Es ist wahr, was sie sagen:
Was kommen muß, kommt.
Geh dem Leid nicht entgegen.
Und ist es da,
Sieh ihm still ins Gesicht.
Es ist vergänglich wie Glück.

Erwarte nichts.
Und hüte besorgt dein Geheimnis.
Auch der Bruder verrät,
Geht es um dich oder ihn.
Den eignen Schatten nimm
Zum Weggefährten.

Feg deine Stube wohl.
Und tausche den Gruß mit dem Nachbarn.
Flicke heiter den Zaun
Und auch die Glocke am Tor.
Die Wunde in dir halte wach
Unter dem Dach im Einstweilen.

Zerreiß deine Pläne.
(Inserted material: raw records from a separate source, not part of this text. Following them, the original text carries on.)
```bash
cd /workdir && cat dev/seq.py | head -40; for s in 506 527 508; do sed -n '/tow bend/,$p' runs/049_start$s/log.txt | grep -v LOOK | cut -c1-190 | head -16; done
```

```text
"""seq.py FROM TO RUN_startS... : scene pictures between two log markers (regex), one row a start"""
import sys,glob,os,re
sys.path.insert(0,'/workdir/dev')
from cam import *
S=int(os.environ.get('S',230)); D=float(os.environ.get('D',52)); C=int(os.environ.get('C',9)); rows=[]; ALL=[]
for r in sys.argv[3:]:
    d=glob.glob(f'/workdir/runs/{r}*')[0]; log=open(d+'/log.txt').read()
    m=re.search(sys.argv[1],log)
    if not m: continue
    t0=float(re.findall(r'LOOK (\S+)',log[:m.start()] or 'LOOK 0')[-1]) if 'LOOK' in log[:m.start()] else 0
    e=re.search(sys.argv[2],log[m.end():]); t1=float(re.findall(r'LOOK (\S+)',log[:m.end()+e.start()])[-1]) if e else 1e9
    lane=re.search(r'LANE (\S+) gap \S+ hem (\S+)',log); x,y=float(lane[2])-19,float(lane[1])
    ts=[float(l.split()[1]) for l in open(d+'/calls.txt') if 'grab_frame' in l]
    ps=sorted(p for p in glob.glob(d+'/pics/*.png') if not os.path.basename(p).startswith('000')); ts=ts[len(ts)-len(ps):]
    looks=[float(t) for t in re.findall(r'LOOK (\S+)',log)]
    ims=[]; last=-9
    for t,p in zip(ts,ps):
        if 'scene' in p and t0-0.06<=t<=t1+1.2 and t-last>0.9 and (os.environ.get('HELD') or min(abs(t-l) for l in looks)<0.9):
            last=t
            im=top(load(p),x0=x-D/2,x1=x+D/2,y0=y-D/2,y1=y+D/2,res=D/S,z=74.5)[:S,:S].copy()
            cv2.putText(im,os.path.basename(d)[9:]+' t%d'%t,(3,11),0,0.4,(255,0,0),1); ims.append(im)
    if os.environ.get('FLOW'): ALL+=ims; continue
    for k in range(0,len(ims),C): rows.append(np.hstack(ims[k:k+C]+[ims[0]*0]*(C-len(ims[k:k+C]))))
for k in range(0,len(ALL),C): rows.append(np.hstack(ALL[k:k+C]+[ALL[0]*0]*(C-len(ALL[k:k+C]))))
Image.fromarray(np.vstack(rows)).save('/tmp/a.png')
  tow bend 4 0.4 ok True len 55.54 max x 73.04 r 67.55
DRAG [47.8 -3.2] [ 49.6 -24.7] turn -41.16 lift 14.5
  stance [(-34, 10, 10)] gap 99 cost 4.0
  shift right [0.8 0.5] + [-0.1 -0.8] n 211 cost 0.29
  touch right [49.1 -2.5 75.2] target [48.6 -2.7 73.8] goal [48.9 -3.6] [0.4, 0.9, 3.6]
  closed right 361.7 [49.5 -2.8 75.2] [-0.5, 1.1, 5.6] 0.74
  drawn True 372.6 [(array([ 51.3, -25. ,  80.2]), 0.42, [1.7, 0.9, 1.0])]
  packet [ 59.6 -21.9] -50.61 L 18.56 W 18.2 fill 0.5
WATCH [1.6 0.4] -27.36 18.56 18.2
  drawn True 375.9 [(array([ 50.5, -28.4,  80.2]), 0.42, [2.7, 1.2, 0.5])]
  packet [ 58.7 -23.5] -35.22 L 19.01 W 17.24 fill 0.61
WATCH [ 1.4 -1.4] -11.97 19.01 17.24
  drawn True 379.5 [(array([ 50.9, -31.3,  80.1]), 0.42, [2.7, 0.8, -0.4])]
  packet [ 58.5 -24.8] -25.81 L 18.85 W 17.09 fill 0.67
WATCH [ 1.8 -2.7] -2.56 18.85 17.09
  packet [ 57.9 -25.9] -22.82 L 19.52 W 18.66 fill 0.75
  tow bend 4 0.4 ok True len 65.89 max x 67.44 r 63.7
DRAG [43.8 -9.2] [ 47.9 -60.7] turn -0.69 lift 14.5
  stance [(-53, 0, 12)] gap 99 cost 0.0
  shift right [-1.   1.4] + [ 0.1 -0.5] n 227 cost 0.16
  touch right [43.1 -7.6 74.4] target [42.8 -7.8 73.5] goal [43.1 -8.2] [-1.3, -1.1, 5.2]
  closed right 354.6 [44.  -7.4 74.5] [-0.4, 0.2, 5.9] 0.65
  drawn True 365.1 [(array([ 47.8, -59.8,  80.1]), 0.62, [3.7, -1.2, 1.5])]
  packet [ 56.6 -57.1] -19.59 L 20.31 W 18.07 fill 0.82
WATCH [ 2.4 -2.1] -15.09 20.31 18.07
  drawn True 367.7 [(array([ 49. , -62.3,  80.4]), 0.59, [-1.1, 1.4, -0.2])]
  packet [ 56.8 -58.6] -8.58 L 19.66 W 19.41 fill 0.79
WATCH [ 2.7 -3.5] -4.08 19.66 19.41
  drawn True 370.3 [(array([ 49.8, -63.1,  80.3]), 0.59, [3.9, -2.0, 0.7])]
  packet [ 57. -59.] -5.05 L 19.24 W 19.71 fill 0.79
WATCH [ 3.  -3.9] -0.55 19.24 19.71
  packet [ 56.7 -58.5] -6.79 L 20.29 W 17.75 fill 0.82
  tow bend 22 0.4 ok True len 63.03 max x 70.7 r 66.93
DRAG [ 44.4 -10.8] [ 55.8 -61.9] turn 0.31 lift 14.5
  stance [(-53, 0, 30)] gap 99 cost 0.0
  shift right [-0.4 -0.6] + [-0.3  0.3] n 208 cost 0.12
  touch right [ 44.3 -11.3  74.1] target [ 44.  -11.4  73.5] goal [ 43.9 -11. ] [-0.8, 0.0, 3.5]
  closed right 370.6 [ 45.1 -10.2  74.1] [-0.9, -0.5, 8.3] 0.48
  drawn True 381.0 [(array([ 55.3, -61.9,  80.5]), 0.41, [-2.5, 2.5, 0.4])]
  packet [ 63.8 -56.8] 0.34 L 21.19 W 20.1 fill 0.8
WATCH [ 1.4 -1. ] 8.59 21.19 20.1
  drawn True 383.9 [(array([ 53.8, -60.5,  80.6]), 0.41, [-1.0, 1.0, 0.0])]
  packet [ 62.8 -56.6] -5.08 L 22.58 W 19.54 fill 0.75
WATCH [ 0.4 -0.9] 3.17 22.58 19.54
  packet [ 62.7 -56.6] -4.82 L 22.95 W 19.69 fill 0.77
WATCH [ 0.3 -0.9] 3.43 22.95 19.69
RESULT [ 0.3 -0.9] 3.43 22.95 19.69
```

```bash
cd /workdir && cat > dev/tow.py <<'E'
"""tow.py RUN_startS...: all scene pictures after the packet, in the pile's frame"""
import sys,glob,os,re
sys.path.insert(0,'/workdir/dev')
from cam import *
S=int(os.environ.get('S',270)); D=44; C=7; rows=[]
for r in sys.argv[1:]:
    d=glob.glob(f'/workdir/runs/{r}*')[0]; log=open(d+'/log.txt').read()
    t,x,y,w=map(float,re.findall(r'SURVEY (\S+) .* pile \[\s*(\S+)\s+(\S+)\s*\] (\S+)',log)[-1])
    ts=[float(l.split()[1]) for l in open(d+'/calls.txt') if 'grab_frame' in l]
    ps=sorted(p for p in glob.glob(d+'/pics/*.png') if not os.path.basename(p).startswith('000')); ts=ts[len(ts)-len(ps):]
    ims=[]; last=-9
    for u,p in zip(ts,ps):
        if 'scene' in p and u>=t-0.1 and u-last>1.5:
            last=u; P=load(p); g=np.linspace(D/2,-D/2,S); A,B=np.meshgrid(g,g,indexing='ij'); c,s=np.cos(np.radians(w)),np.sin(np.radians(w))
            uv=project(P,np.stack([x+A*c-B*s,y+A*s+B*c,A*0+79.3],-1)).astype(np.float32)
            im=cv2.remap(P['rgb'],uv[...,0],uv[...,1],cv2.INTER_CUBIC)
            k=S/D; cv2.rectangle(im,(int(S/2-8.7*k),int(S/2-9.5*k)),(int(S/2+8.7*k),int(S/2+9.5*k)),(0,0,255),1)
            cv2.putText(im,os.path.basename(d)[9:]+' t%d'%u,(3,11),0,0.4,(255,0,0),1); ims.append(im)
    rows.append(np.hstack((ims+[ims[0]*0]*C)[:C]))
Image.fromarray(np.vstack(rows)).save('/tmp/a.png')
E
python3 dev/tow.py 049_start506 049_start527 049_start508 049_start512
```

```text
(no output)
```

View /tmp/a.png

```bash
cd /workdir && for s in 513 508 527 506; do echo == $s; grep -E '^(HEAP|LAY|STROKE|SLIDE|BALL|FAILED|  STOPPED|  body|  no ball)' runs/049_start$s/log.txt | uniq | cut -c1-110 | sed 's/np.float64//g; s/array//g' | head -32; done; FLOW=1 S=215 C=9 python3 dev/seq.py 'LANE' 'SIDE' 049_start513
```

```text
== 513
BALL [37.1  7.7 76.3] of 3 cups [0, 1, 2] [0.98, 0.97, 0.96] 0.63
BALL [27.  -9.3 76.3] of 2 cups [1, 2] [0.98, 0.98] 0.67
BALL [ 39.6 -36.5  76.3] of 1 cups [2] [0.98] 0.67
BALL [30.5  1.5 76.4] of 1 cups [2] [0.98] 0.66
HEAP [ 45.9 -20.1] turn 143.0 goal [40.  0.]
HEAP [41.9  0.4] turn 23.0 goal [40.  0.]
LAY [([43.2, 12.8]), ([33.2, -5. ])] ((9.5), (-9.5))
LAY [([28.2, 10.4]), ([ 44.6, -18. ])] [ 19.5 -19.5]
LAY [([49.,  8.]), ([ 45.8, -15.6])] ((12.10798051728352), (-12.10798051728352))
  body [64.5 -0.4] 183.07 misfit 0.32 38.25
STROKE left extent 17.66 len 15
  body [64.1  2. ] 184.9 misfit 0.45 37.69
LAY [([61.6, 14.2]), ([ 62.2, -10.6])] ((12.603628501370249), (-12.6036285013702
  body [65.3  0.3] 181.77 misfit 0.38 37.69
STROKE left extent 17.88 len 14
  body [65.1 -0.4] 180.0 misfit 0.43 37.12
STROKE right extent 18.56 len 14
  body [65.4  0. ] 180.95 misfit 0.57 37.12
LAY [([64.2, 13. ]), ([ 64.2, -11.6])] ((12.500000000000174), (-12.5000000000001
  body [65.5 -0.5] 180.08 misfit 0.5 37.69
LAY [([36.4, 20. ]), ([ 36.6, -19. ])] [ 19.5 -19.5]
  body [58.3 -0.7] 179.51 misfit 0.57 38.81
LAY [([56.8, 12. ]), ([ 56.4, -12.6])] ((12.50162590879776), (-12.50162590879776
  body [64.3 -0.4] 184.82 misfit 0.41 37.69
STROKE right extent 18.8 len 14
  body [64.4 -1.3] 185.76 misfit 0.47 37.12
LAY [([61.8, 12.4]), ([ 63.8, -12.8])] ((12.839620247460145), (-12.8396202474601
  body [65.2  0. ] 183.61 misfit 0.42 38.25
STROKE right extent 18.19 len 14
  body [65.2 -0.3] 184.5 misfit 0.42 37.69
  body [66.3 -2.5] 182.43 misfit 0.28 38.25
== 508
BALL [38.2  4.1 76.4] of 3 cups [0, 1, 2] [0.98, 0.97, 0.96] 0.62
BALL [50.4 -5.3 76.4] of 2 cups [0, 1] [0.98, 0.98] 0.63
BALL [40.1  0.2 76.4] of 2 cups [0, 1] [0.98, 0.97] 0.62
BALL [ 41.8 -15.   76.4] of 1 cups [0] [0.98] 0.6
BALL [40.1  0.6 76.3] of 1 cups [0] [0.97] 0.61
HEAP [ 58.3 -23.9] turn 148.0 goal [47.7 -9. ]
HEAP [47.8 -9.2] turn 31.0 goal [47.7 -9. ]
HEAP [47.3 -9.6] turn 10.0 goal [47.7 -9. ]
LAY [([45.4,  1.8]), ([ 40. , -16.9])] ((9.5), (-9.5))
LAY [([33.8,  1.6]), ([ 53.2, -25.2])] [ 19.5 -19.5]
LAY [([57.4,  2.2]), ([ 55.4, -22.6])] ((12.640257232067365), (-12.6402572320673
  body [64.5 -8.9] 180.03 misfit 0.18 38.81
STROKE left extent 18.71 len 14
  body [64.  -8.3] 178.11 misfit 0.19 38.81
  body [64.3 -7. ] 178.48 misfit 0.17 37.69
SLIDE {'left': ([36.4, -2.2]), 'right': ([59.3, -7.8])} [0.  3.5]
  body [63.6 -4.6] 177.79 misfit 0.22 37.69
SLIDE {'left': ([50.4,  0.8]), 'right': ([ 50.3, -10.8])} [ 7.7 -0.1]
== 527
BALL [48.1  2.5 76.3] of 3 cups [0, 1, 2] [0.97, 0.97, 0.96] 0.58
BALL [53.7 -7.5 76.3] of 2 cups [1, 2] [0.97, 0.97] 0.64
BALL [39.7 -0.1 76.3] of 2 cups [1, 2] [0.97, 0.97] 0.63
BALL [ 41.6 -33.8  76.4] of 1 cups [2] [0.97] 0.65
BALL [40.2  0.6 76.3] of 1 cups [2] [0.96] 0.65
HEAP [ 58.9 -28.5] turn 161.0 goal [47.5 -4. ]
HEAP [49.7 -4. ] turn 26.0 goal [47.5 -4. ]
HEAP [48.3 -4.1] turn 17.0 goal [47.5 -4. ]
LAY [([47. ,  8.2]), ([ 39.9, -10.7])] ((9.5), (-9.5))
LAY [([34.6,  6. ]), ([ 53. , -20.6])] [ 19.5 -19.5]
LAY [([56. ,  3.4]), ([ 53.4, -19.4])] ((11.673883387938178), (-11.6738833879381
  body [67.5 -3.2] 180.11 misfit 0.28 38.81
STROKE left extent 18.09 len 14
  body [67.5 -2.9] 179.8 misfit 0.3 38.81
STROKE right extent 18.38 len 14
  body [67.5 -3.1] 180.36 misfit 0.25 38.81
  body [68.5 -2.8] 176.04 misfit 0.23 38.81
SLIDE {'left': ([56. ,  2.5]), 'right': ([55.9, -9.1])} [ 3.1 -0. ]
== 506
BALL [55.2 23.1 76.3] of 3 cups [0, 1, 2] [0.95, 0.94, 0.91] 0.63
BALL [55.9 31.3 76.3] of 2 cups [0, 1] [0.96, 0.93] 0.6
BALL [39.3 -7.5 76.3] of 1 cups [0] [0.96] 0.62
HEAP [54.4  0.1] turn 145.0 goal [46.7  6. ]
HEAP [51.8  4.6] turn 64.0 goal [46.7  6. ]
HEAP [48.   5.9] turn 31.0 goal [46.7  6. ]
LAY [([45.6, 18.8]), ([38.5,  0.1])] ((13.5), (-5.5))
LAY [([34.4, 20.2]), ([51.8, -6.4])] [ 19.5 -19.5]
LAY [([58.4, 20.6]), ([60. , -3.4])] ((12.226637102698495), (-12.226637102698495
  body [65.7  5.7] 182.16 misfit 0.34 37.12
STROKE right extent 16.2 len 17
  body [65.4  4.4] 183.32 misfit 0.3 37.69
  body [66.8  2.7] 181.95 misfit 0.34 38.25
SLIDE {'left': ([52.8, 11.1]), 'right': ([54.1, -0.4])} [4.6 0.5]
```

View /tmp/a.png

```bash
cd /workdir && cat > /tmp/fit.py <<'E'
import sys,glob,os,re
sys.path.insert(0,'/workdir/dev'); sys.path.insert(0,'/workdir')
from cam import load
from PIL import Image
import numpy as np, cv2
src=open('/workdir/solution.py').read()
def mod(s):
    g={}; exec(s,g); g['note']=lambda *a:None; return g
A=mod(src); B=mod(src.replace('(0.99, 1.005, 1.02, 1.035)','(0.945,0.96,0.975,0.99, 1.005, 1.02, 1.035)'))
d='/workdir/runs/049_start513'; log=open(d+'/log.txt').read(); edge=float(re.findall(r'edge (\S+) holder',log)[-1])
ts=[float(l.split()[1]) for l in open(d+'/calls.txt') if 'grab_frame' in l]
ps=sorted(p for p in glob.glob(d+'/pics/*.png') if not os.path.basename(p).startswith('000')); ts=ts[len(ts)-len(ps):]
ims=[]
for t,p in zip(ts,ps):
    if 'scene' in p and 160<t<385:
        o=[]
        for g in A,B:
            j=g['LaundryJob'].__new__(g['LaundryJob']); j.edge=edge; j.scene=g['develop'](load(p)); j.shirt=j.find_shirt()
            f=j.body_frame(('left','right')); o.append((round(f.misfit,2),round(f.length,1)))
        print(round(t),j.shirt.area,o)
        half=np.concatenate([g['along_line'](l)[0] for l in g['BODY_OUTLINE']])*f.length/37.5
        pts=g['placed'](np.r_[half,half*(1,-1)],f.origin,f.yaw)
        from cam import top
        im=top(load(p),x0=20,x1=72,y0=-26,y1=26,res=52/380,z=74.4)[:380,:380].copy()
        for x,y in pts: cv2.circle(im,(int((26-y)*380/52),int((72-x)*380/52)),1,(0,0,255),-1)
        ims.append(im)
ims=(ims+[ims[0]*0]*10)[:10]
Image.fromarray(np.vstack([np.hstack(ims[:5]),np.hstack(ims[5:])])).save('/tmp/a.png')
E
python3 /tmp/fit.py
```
Sei klug
Und halte dich an Wunder.
Sie sind lang schon verzeichnet
Im grossen Plan.
Jage die Ängste fort
Und die Angst vor den Ängsten.

Mascha Kaleko (aus: Die paar leuchtenden Jahre)


Ein Segen

Es wachse in dir der Mut,

dich einzulassen

auf dieses Leben

mit all seinen Widersprüchen,

mit all seiner Unvollkommenheit,

dass du beides schaffst:

kämpfen und geschehen lassen,

ausharren und aufbrechen,

nehmen und verzichten.

Es wachse in dir der Mut,

dich selbst liebevoll wahrzunehmen,

damit du dich einlassen kannst

auf andere Menschen

und ihnen geben kannst

von dem, was du bist und was du hast.

Sei gesegnet

und mit dir die Menschen,

die zu dir gehören. 

Dazu segne dich heute

Gott der Vater, 

der Sohn und der Heilige Geist.

Amen.


"Nicht müde werden, sondern dem Wunder leise wie einem Vogel die Hand hinhalten"

Hilde Domin


DU BRAUCHST NICHT IMMER EINEN PLAN

MANCHMAL REICHT ES ZU ATMEN, ZU VERTRAUEN,

DEN DINGEN IHREN LAUF ZU LASSEN UND

ZU SEHEN WAS PASSIERT. 

Autor unbekannt


Vergessen wir nicht, nicht alles ist abgesagt:

Sonne ist nicht abgesagt
Frühling ist nicht abgesagt
Beziehungen sind nicht abgesagt
Liebe ist nicht abgesagt
Lesen ist nicht abgesagt
Musik ist nicht abgesagt 
Phantasie ist nicht abgesagt
Freundlichkeit ist nicht abgesagt
Gespräche sind nicht abgesagt
Hoffnung ist nicht abgesagt
Beten ist nicht abgesagt.
Das alles und noch vieles mehr ist jetzt mehr denn je …
angesagt!"

Bleiben Sie gesund und behütet!


Morgengebet:

Die Nacht ist um, der Tag erwacht.
Ich sehe die Sonne die am Himmel lacht.
Ich spüre die Erde die meine Füße berührt,
und höre die Stimme, die im Herzen mich führt.
Hab Dank für das Leben, das du heute
mir schenkst,
du der du mich beim Namen nennst.
Einen Korb voll Freude will ich verschenken,
und an alle Menschen mit Liebe denken.